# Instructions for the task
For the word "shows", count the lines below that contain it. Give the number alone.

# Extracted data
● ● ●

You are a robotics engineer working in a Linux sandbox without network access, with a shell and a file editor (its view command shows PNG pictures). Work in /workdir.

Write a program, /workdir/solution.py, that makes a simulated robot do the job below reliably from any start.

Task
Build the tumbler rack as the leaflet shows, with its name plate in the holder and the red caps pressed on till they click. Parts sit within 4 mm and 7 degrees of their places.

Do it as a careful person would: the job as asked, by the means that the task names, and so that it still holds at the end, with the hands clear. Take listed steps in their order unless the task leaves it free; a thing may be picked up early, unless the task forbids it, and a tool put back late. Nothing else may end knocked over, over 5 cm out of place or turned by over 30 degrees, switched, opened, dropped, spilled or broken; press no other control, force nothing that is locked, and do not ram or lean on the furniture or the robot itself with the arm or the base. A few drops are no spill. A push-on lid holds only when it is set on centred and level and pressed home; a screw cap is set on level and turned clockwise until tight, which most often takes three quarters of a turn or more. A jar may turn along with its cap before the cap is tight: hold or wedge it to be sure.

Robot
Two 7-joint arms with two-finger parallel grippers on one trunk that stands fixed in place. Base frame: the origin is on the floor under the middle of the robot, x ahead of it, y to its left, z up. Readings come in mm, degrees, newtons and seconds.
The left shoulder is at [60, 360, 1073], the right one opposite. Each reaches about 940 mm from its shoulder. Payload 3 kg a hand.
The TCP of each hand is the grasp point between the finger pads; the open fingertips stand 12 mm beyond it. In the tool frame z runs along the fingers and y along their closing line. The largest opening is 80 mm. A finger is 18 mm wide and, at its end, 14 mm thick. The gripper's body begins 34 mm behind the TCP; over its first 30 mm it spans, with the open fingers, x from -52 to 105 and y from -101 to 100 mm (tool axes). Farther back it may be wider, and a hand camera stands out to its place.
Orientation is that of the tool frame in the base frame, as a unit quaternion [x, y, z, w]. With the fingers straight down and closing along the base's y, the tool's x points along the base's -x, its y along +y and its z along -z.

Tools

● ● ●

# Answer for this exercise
2